[Most of the AA Blogosphere has been angry and incensed at Amy Chua's article about Chinese-style parenting. I got hold of someone with a different take on the whole debate. Printed with permission; read it below, and feel free to comment. --B]
Initially I was incensed at the audacity of Professor Chua’s article, “Why Chinese Mothers Are Superior” and what seemed to be the proposition: exercise totalitarianism over your children if you want them to become high-achieving good Samaritans; use negative reinforcement as the primary instrument in aforesaid method of parenting. Because that in a nutshell was my childhood and adolescence, an aspect of my past that brings up less than idyllic memories, and reminds me of the parental governance I viciously defied. In fact, Chua’s article brought up stories of trauma I don’t even remember.
My mother and I were talking the other day about Chua’s article, which my mother describes as “brave.” She further describes Chua’s demeanor during all the interviews she’s been doing these past few days as “full of grace.” Then she asked me if I remembered that time in Kindergarten when my father forced me to play 6 straight hours of piano on a Saturday and after 2 hours, I rebelled and fought back, and my father lost his temper and went to hit me in the arm but I struggled, he missed and instead hit me square across the face, leaving a huge welt. She said I started bawling, he stumbled backward in fright, and then upped and left the house and didn’t come back until evening. He avoided me for days thereafter.
In school the next week I was asked to draw a picture, perhaps by the school child psychologist, and I drew myself holding a sword on a unicorn with a sharp, giant horn. The psychologist asked me why all the sharp points and I allegedly responded, “To protect me, so no one can ever hurt me.” Needless to say, a phone call was placed to my home.

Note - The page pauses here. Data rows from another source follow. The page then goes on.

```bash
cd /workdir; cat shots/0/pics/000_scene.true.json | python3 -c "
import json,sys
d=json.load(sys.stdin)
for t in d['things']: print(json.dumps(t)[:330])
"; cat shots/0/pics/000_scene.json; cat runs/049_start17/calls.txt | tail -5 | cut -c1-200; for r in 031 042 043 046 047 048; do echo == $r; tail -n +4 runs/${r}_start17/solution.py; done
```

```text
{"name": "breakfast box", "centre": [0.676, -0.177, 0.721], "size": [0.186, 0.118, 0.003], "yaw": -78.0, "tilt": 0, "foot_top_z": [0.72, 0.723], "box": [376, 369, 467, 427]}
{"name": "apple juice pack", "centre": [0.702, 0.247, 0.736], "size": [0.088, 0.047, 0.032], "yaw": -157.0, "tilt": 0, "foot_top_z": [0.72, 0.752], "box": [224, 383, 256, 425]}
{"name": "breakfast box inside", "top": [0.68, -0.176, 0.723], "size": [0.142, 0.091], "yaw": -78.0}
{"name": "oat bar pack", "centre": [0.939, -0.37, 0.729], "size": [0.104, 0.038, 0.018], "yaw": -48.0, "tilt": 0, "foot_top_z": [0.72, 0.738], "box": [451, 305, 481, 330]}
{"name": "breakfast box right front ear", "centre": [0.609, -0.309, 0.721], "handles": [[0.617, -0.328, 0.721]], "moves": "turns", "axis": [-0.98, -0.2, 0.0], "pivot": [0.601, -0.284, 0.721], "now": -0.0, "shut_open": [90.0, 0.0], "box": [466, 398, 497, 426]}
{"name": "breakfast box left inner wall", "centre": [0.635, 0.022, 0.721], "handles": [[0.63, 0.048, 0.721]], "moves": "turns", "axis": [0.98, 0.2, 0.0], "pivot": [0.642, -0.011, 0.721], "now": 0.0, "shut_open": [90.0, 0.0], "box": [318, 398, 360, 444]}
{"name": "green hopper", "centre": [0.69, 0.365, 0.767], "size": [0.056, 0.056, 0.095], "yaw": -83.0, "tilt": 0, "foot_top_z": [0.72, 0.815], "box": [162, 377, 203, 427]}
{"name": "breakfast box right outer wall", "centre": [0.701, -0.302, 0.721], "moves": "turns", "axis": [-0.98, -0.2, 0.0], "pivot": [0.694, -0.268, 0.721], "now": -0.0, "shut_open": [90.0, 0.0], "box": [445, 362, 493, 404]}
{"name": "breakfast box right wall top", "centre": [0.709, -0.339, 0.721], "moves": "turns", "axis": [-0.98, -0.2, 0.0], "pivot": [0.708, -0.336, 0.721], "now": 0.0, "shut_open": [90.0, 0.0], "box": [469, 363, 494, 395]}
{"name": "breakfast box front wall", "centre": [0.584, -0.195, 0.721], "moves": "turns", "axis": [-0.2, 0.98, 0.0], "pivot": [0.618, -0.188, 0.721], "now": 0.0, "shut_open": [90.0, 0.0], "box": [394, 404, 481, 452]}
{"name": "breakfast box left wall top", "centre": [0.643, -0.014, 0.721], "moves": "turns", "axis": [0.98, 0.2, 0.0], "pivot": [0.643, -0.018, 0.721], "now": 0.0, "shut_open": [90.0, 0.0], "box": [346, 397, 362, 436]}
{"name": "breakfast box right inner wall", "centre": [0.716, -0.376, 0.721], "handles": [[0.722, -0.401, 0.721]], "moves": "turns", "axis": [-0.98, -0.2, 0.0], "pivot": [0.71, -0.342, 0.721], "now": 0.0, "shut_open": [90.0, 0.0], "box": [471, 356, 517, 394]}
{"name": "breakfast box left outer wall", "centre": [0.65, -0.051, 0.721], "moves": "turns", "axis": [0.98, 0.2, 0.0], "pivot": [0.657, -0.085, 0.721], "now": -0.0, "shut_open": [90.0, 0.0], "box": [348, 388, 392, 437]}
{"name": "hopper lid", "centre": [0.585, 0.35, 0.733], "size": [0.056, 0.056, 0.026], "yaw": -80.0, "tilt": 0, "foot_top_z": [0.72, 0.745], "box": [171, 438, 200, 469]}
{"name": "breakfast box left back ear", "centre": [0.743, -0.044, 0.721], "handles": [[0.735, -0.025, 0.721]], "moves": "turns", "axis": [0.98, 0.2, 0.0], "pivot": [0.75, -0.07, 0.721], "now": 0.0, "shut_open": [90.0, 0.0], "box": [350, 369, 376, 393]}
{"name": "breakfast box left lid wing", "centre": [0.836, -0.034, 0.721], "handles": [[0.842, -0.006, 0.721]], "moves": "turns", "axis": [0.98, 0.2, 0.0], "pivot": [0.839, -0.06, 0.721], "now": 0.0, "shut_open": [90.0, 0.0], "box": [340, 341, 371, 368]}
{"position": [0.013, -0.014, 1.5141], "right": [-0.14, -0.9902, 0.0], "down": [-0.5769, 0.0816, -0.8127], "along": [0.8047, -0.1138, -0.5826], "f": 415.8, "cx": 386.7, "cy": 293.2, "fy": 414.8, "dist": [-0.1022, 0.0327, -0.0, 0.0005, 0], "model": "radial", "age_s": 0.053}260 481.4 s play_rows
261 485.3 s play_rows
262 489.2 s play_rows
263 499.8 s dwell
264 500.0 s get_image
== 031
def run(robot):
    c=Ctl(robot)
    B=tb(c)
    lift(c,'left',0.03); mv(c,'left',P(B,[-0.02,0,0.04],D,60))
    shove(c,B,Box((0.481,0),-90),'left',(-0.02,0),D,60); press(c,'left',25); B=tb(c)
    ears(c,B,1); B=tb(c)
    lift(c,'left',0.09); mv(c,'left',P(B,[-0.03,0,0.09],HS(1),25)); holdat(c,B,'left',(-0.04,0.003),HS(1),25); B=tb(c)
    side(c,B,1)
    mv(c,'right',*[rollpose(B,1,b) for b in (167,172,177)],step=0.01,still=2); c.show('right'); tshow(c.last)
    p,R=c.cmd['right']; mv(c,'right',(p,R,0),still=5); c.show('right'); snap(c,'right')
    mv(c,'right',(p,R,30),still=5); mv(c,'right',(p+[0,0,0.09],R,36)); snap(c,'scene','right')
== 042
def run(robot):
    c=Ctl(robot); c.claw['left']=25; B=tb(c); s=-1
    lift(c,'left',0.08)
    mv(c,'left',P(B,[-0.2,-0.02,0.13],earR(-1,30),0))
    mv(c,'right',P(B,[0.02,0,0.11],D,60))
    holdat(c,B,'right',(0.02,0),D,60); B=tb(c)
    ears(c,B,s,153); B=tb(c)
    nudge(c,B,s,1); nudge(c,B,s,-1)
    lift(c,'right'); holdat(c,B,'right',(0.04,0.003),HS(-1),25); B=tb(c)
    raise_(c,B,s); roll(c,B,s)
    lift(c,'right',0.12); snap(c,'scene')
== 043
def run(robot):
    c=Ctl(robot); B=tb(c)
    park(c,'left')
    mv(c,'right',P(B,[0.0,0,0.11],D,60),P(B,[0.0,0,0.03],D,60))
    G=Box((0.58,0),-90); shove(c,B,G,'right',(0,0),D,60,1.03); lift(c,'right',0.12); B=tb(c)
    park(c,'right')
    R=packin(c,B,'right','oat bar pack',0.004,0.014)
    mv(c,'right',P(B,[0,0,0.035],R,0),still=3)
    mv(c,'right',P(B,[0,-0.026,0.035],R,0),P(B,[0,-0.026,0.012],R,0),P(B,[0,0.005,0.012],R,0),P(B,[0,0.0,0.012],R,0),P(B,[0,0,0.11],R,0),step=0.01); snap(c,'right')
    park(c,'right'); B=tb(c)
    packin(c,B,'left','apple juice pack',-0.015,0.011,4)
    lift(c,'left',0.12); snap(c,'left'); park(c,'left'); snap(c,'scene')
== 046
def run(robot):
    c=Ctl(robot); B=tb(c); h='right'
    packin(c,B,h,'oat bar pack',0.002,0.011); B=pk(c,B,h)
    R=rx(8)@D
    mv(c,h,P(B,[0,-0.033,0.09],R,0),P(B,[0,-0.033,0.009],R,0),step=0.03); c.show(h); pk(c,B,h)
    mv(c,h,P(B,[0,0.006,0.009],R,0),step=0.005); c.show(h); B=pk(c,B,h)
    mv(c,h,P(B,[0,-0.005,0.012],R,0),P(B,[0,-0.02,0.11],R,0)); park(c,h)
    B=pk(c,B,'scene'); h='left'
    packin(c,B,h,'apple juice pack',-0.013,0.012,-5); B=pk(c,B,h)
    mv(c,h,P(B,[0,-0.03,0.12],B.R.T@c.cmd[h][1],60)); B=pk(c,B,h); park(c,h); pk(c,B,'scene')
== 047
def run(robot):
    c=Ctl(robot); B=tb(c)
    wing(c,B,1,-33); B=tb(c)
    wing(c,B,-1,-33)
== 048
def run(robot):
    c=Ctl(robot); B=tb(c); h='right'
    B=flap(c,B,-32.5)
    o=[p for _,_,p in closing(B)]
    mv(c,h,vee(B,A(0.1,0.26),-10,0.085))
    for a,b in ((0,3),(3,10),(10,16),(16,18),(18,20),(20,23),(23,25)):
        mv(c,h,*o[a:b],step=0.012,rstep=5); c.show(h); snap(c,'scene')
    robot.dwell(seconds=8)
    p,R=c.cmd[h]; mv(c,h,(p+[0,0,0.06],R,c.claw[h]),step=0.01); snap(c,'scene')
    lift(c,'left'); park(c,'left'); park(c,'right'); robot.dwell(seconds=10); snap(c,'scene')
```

I have zero recollection of this. None. Zippo. I can’t even attempt to picture any piece of the story. Nada. I don’t remember a welt on my face, I don’t remember talking to a child psychologist, I certainly don’t remember drawing anything of that sort, and I don’t remember how big and dramatic of an incident it was. Mother claims, “Oh, it was huge! I was so scared! You know how those Americans are. I was afraid they’d drag your father to jail! It was terrible. One of the scariest times in my whole life.” She said. Wow. That major? And I can’t remember one iota of it?
However, I do remember that my father had always been neurotically strict about my music lessons, about everything, so Mom’s story is plausible. Back then my father and I constantly fought, because he thought every day of my childhood should be like a day at West Point. My room had to be cleaned a certain way. I had to eat at the dinner table a certain way. I had to speak a certain way, sit a certain way, dress a certain way. I even had to write my personal diary a certain way. (He once read my journal and marked up the margins to point out the flaws in critical reasoning splayed all over the pages.)
In many of the responses to Chua’s article, people who lived through that same totalitarian “Chinese-style” upbringing have said that they remember being hit, being verbally assaulted, but not why. Interesting. Because I remember.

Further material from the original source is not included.